PDA

View Full Version : Emotional Elf



Welknair
2010-12-08, 11:26 AM
How do you explain a female Grey Elf who is more effusive than she should be? I'd rather not have her be a human or Half-Elf who got brain-swapped with an evil Grey-Elf. That's what my player is currently considering as a backstory.

The character is a mid-level Wizard and was a bit of a rebel in the academy.

gbprime
2010-12-08, 11:27 AM
Why do you need a justification? Exceptionally emotional people can come from any culture or race.

Grelna the Blue
2010-12-08, 11:34 AM
She could easily just be the data point on the far right of the bell curve for Grey Elf friendliness, but if that explanation doesn't satisfy you could use some RP explanation. Perhaps she was either muted or imprisoned for a length of time while younger and is making up for lost time. Perhaps she is deeply insecure about something and this is a coping mechanism. Perhaps when she got her naming gifts from the fairy godmothers, one of them gave her the gift of gab (that could also conceivably have come from the wicked fairy they forgot to invite).

Brain transplant just seems a little...extreme...for something like this.

Welknair
2010-12-08, 11:40 AM
Brain transplant just seems a little...extreme...for something like this.

Technically it would be a conciousness transplant, not a brain one, but yeah. My thoughts exactly.

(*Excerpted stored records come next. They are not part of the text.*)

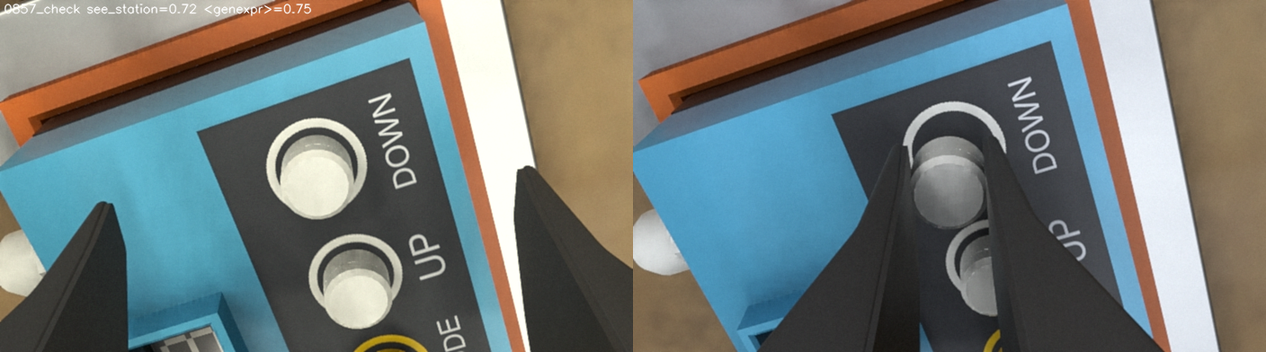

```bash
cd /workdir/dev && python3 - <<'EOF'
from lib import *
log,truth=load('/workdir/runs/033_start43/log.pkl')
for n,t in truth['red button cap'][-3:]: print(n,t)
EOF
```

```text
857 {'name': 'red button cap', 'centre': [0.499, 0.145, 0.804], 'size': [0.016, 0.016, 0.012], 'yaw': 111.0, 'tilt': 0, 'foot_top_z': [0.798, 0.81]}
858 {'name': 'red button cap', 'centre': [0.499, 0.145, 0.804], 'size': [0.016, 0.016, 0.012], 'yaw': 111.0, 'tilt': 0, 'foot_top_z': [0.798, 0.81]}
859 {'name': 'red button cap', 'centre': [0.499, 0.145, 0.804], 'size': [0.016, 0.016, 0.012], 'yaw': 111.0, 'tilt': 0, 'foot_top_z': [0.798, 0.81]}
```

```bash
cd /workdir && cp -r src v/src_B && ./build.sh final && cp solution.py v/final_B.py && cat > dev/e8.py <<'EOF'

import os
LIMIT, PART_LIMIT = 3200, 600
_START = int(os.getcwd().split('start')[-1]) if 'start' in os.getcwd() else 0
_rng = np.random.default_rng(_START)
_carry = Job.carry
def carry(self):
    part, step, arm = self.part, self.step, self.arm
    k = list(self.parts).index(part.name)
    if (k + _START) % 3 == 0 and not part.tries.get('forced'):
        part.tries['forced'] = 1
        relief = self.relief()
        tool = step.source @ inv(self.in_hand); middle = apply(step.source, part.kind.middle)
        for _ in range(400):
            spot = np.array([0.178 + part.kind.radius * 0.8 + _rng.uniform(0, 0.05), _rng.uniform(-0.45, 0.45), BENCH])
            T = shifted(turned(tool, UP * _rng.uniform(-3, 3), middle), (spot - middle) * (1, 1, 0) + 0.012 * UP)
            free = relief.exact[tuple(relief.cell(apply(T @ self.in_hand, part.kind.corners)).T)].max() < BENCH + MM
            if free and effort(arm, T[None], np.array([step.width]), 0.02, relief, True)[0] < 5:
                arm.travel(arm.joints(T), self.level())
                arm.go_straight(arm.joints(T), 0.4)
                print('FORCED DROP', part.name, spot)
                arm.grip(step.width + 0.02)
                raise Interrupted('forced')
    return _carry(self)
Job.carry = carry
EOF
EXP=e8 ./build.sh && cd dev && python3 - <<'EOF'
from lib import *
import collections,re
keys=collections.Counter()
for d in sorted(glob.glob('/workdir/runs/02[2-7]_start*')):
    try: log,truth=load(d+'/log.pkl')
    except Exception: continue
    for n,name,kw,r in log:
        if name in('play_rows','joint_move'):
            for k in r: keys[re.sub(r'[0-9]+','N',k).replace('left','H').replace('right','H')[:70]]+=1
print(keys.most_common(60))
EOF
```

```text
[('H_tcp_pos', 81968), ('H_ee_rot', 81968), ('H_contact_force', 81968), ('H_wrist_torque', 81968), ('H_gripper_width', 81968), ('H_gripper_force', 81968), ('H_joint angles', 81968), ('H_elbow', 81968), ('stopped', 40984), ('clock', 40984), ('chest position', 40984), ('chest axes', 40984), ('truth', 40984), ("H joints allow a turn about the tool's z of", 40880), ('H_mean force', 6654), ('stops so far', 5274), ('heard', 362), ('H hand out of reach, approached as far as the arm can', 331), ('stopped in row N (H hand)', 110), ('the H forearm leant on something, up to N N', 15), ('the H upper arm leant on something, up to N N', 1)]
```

The problem is that she's not as aloof or reserved as most Grey Elves are supposed to be. However, that's actually nice for the party. I think I'll just go with the outlier theory.

hangedman1984
2010-12-08, 01:22 PM
Racial generalities are far from universal, in dnd just as in real life there are always exceptions

Azimov
2010-12-08, 01:25 PM
Perhaps her emotional nature is why she is an adventurer? If she finds all of her grey elf kin to be stuffy and dull then that is certainly a good reason to go travelling. Adventurers are never the normal everyday members of their race, and everyone needs a motivation to leave home.

Psyren
2010-12-08, 01:27 PM
I thought Elves were only reserved with outsiders.; and even then, according to Races of the Wild, it's more out of a desire to give people their space unless asked for help, rather than true aloofness.

KillianHawkeye
2010-12-08, 07:55 PM
Maybe she grew up with one of the less stuffier elven subraces? Or even lived among humans for a hundred years or so?

HunterOfJello
2010-12-08, 08:07 PM
The background information for all the races in d&d are just starting points for characters. They exist to help you better mold and create your own characters.

An aloof Gray Elf is no surprise at all. A Gray Elf who is openly emotional and often effusive would be somewhat of an outsider.

This can be a reason that the Elf has become an adventurer in the first place, she doesn't fit in with her own kind. Another option is that this particular Gray Elf was raised around a different race or community and not among other Gray Elves. If she's evil and known as a rebel, she could have been raised by the same race or community that killed her Gray Elf family and kin.

~

Many of the most fun characters to play are ones who go against your normal expectations of that race. Half-Orc Wizards, Halfling Barbarians and Dwarf Bards can all be great characters who make interesting PCs and party members.

Coidzor
2010-12-08, 08:47 PM
Well, elves are women. Women elves have higher(or was it lower?) woman stats than other elves. Women are known for being emotional for reasons I don't rightly know.

So multiply the emotional multiplier of standard woman by whatever proportion of woman that your character is and go from there.

So if woman has a 1.25 emotional multiplier and your character is 1.71x a woman, then you get 1.25*1.71=2.1375 or 2.14 times the amount of emotion as would normally be indicated.

So just round that off nicely and you get twice the emotion.

As an added benefit, her actually quantifying her increased emotion relative to her fellows would be in keeping with the int-bonus nerdiness of gray elves...

ShriekingDrake
2010-12-08, 09:14 PM
How about that she was the daughter of a diplomat, who spent a great deal of time in far off places, so she was exposed to many cultures outside her own and if she wanted to have social interactions with people her age, she needed to be less reserved than she might have been living in her own community.